Patch clamp recordings in vitro

Whole-cell patch-clamp recordings were performed as described (39–42). Mice weighing 20 to 25 g were decapitated under 4% isoflurane anesthesia for induction, and slices containing the CeA and hippocampus from adult male and female mice were identified using the mouse brain atlas and then incubated in oxygenated artificial cerebrospinal fluid [(ACSF, composition in mM: 125 NaCl, 25 NaHCO₃, 2.5 KCl, 1.25 NaH₂PO₄, 2 CaCl₂, 1.5 MgCl₂, and 10 d-glucose (pH 7.4) 300 to 310 mosmol] at 35° ± 0.5°C for at least 1 hour. The slices were kept at room temperature for approximately 30 min before recording. Then, they were moved to a submerged chamber during recording sessions and continuously perfused with oxygenated ACSF at a rate of 2 ml/min maintained at 32 ± 0.5°C.

Recordings were conducted using patch electrodes made of borosilicate glass that were pulled using a Flaming-Brown puller (Sutter Instruments, CA) and polished with a polishing tool (Narishige, Tokyo, Japan) immediately before use. The pipette resistance typically ranged from 4 to 6 megohm. The internal solution comprised the following (in mM): 135 KMeSO₄, 10 Na2-phosphocreatine, 5 KCl, 0.5 CaCl₂, 5 Hepes, 5 EGTA, 2 Mg₂ATP, and 0.5 Na₃GTP, adjusted to pH 7.25 with KOH. CeA neurons were observed using an Olympus BX51WI microscope (Tokyo, Japan) equipped with an infrared differential interference contrast and fluorescence module. All images were captured using a Hamamatsu ORCA FLASH4.0 camera (Hamamatsu Photonics, Japan) and displayed on a laboratory computer. Patch clamp recordings were obtained using an Axopatch-700B amplifier (Axon Instruments, Sunnyvale, CA) and fed into a computer via a Digidata-1440 interface (Axon Instruments) for data acquisition and analysis (pClamp 10.0, Axon Instruments). Recordings of whole-cell currents were filtered at a low-pass of 2 kHz and were digitized at 10 kHz, while recordings of membrane potentials were filtered at a low-pass of 5 kHz and were digitized at 20 kHz. Neurons were kept at a membrane potential of −70 mV and were assessed by injecting a rectangular voltage pulse (5 mV, 50 ms) to measure the whole-cell membrane capacitance, series resistance, and membrane resistance. Any neurons with unstable series resistance or a resistance exceeding 30 megohm were excluded from the study. Neurons with seal resistance changes of more than 30% of the initial level were also abandoned and excluded from further analysis.

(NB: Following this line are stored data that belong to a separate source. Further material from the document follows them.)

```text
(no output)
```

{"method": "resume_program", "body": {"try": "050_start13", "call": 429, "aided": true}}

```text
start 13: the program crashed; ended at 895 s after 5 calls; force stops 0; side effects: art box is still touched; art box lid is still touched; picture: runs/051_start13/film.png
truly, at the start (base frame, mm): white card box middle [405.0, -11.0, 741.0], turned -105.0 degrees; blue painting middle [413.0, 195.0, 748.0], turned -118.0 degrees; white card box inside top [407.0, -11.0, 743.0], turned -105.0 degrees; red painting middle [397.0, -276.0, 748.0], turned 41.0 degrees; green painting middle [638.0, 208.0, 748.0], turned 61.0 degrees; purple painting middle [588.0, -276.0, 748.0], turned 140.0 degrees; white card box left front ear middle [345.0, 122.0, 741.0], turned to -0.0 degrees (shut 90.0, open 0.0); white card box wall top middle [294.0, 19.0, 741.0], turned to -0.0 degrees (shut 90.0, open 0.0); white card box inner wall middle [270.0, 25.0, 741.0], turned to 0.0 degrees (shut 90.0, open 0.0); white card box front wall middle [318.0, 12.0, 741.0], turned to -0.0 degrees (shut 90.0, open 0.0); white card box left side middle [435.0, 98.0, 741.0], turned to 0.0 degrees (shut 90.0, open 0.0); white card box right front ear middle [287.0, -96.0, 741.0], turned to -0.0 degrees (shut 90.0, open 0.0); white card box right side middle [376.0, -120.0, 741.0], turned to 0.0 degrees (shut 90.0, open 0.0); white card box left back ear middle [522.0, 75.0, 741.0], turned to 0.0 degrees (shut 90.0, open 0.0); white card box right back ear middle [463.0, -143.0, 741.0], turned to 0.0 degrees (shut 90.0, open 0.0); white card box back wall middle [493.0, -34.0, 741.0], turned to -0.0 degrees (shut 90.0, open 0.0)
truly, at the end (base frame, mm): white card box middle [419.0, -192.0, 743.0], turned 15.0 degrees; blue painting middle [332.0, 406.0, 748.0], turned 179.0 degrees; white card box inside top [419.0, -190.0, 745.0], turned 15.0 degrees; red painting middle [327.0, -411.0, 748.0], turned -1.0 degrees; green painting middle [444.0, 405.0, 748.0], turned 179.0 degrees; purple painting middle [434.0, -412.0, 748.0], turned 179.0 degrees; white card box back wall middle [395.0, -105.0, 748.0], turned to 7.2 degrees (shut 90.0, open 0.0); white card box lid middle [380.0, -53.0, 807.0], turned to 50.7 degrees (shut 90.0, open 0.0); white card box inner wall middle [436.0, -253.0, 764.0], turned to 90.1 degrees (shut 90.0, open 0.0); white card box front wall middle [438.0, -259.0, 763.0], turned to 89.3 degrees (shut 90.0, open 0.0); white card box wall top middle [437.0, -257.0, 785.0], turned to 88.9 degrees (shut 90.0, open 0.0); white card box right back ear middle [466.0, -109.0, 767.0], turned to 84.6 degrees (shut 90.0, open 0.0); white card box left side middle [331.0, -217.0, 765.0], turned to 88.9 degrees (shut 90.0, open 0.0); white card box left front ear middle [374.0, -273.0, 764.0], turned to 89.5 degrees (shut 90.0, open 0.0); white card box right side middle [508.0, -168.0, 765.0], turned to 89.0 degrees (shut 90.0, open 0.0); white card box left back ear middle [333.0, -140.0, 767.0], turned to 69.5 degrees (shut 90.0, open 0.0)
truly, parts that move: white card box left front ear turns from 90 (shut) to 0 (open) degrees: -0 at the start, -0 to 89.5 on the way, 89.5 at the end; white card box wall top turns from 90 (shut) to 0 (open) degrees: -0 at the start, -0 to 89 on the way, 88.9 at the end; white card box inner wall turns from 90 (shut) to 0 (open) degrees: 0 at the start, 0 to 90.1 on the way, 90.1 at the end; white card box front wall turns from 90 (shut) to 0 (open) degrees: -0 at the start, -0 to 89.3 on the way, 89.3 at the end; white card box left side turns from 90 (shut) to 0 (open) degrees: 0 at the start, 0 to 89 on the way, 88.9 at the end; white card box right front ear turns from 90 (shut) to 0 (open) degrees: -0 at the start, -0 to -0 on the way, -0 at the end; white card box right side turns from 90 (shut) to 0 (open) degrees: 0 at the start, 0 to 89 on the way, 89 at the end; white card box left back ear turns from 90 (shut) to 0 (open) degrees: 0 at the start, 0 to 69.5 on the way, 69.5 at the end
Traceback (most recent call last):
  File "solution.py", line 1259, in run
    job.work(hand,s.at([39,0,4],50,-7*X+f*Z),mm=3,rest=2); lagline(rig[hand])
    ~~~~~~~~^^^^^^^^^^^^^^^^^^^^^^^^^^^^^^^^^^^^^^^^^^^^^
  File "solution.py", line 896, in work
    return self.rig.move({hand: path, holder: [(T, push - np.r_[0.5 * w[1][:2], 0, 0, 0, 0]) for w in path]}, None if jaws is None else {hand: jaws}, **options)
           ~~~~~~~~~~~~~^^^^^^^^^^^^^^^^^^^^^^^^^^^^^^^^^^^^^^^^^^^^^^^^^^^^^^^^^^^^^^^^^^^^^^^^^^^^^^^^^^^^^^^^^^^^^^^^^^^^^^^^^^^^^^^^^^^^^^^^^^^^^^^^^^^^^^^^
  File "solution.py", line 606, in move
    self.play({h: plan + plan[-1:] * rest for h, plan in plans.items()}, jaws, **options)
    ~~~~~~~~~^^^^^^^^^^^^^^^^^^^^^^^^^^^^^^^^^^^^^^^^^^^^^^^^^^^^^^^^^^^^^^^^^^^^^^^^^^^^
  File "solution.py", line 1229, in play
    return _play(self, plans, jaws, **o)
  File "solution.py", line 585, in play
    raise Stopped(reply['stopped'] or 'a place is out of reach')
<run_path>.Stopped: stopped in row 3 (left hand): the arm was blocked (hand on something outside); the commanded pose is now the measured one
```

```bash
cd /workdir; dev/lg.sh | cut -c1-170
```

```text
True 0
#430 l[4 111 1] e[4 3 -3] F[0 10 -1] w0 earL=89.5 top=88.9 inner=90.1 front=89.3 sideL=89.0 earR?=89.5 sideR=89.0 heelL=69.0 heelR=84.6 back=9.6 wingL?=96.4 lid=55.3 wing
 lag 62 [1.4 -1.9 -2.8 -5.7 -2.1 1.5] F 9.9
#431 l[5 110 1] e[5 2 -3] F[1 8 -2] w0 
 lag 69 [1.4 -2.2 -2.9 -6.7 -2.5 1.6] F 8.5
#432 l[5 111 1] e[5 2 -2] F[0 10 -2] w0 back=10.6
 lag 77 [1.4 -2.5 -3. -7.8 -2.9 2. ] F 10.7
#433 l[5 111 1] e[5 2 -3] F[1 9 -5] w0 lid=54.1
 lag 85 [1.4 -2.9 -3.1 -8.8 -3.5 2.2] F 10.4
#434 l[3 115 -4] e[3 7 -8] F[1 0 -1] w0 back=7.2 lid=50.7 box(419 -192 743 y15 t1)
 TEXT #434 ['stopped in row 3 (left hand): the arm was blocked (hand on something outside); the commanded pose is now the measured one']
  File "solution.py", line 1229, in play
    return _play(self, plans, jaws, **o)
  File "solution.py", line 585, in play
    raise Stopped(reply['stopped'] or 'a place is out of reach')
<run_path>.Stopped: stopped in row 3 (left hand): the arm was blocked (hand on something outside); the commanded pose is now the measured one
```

The neuronal resting membrane potential was recorded under a current clamp (I = 0 pA). Input resistance was measured through potential changes resulting from injected currents ranging from −30 to 150 pA. The action potential was assessed by injecting a series of current pulses with an intensity of −30 to 150 pA, incrementing by 30 pA, and lasting for 1 s. For chemogenetic experiments, DCZ (MedChem Express, NJ, 0.05 μM) was dissolved in DMSO and added to ACSF at a final concentration of 0.3% DMSO (43, 44).